Health

Eye Conditions Brought on By the Sun’s Rays

Despite being 93 million miles away from the earth, the sun still packs a punch, and it’s not just your skin that can suffer the consequences of its rays. Studies have found that a farmer is much more likely to suffer from eye problems such as cataracts at a younger age than an office worker.

The damaging rays that we should all be aware of are ultraviolet (UV) rays, and they are the main component that is responsible for the damage to cells in the eyes which can, in turn, affect vision. These effects can gradually build up over time and can lead to serious eye issues later in life including cataracts, the leading cause of reduced vision in people aged 60 and over.

Understanding Ultraviolet Radiation

There are three different ranges of Ultraviolet Radiation:

UVC – This is the most damagingbut, thankfully, UVC Radiation is absorbed by the earth’s atmosphere and doesn’t reach us.

UVB – These types of rays are responsible for causing sunburn and play the biggest role in the formation of cancers, including the deadly malignant melanoma and damage to the eyes.

UVA – UVA rays penetrate more deeply into the skin and play a greater role in premature skin aging as well as damage to the retina.

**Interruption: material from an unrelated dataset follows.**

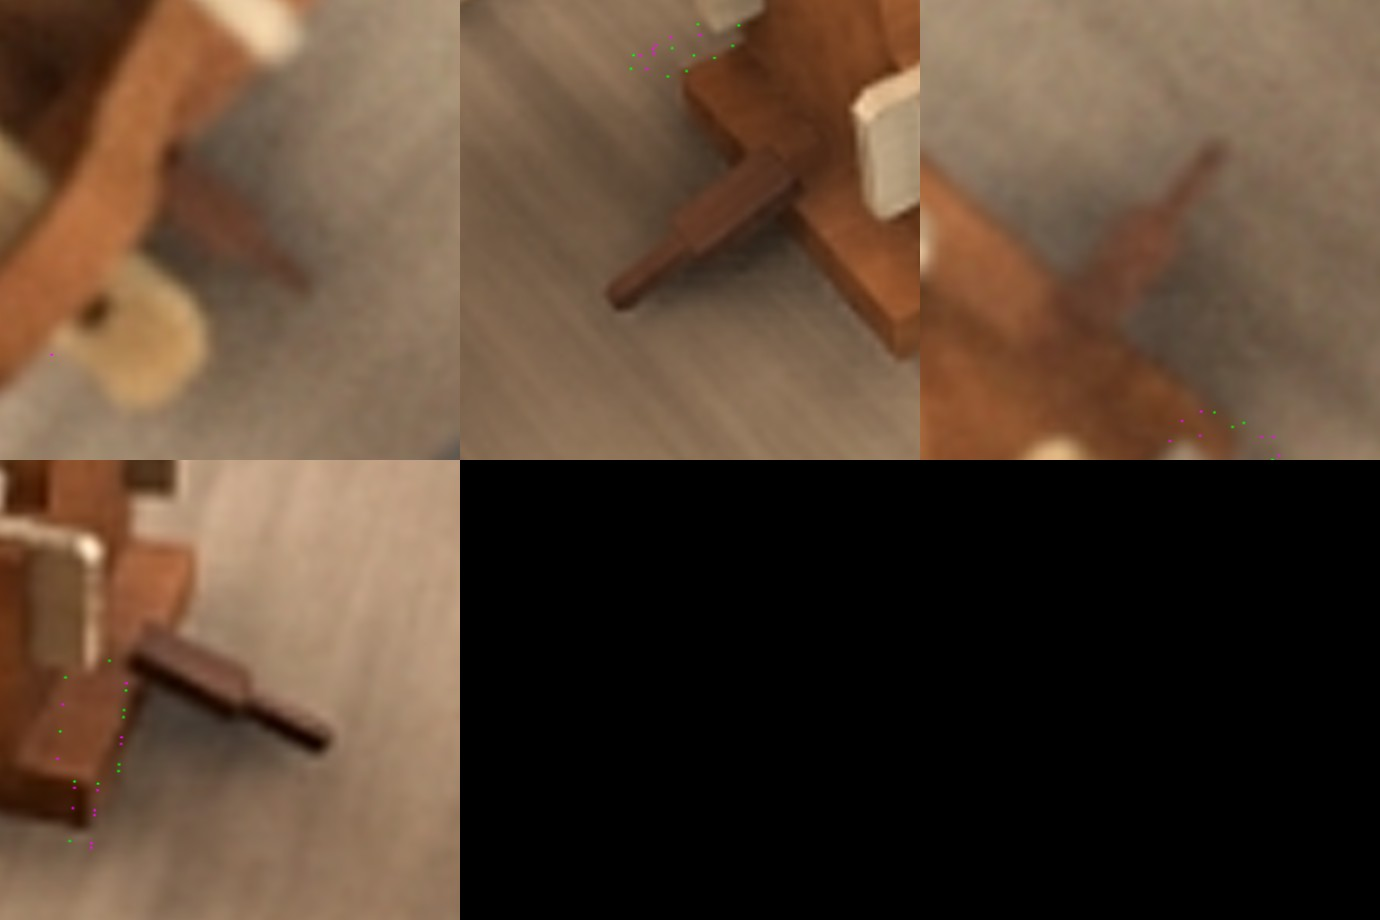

How to Protect Your Eyes from The Sun

Contrary to popular belief, the rim of a hat won’t protect your eyes from the sun, largely due to reflected rays. This can bounce off of any surface in the following way:

  • 10% reflected by grass, soil, and water
  • 80% reflected by fresh snow
  • 15% reflected by sand
  • 25% reflected by sea foam

Your only protection from reflected rays is to wear dark sunglasses. Glasses that can cover the entire eye will also protect the delicate skin around the eye. There is also the option of wearing UV blocking contact lenses, although these will need to be purchased by special arrangement as most bog-standard lenses don’t contain the UV Protection.

Many people chose to protect their eyes in the summer months; however, sun exposure to the eyes is more constant in fall, winter, and spring when the sun is lower in the sky. Therefore, it is important to wear protective eyewear during these months as well.

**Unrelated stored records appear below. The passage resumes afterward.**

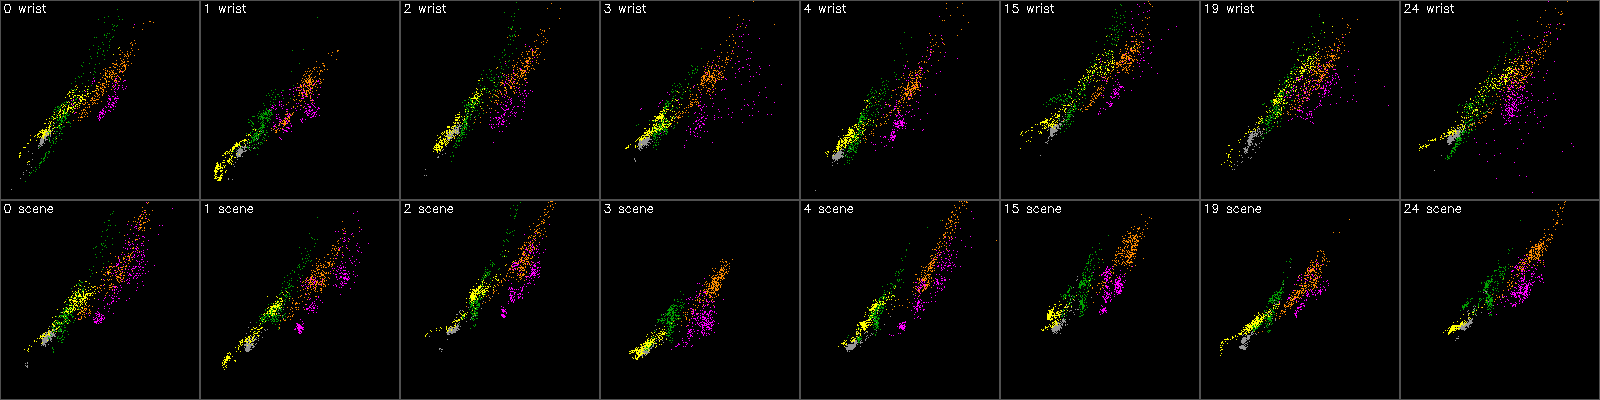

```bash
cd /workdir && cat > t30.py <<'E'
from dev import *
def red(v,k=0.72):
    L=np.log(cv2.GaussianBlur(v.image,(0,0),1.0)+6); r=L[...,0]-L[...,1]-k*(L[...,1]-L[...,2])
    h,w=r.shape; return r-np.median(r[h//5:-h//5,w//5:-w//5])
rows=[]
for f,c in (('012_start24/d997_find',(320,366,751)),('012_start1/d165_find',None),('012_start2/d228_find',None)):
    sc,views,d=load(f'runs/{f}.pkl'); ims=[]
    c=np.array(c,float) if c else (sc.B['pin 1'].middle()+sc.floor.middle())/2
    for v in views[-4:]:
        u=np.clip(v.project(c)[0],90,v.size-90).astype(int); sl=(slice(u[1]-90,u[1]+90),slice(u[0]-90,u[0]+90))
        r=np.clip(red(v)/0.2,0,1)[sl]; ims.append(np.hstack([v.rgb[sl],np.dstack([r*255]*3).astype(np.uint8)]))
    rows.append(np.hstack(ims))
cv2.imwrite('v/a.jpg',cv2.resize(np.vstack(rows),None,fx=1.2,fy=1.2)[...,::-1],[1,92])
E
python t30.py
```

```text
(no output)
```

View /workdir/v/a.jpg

It is also important to note that different times of the day are worse for possible sun damage to the eyes. The exposure of the sun at noon is 10 times higher than three hours previous or later so that is the optimum time to protect your eyes.

Check glassesonweb for your best options to protect your eyes.

Eye Conditions Brought on By the Sun’s Rays

Harmful UVB rays have been found to cause the following damage to the eyes:

Photokeratitis or sunburn of the cornea. This causes inflammation of the corneaand symptoms can include:

  • Gritty feeling
  • Excessive blinking and watering
  • Difficulty looking at bright lights
  • Swelling
  • Blurred vision

Photoconjunctivitis is identified by an inflammation of the conjunctiva, which is the membrane that lines the side of the eyelids and eye socket. This will usually appear within a few hours of exposure to the sun.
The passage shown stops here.